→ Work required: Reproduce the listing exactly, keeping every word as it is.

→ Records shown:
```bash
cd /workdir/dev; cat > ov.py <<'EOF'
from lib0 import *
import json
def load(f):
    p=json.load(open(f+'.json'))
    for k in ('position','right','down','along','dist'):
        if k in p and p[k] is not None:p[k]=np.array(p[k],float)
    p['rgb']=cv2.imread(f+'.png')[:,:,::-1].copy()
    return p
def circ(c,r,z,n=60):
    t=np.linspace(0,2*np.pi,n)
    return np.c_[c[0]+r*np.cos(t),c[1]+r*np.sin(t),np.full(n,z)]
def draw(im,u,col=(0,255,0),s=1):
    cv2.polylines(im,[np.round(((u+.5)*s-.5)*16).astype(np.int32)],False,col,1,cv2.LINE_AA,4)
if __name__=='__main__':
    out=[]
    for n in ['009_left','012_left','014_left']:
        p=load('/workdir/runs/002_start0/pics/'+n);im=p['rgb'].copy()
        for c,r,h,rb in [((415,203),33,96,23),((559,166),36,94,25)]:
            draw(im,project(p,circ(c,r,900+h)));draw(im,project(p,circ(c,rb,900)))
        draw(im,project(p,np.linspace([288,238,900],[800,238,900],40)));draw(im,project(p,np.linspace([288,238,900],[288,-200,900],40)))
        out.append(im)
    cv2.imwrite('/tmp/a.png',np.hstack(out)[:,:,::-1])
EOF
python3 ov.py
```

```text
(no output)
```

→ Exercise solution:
```bash
cd /workdir/dev; cat > ov.py <<'EOF'
from lib0 import *
import json
def load(f):
    p=json.load(open(f+'.json'))
    for k in ('position','right','down','along','dist'):
        if k in p and p[k] is not None:p[k]=np.array(p[k],float)
    p['rgb']=cv2.imread(f+'.png')[:,:,::-1].copy()
    return p
def circ(c,r,z,n=60):
    t=np.linspace(0,2*np.pi,n)
    return np.c_[c[0]+r*np.cos(t),c[1]+r*np.sin(t),np.full(n,z)]
def draw(im,u,col=(0,255,0),s=1):
    cv2.polylines(im,[np.round(((u+.5)*s-.5)*16).astype(np.int32)],False,col,1,cv2.LINE_AA,4)
if __name__=='__main__':
    out=[]
    for n in ['009_left','012_left','014_left']:
        p=load('/workdir/runs/002_start0/pics/'+n);im=p['rgb'].copy()
        for c,r,h,rb in [((415,203),33,96,23),((559,166),36,94,25)]:
            draw(im,project(p,circ(c,r,900+h)));draw(im,project(p,circ(c,rb,900)))
        draw(im,project(p,np.linspace([288,238,900],[800,238,900],40)));draw(im,project(p,np.linspace([288,238,900],[288,-200,900],40)))
        out.append(im)
    cv2.imwrite('/tmp/a.png',np.hstack(out)[:,:,::-1])
EOF
python3 ov.py
```

```text
(no output)
```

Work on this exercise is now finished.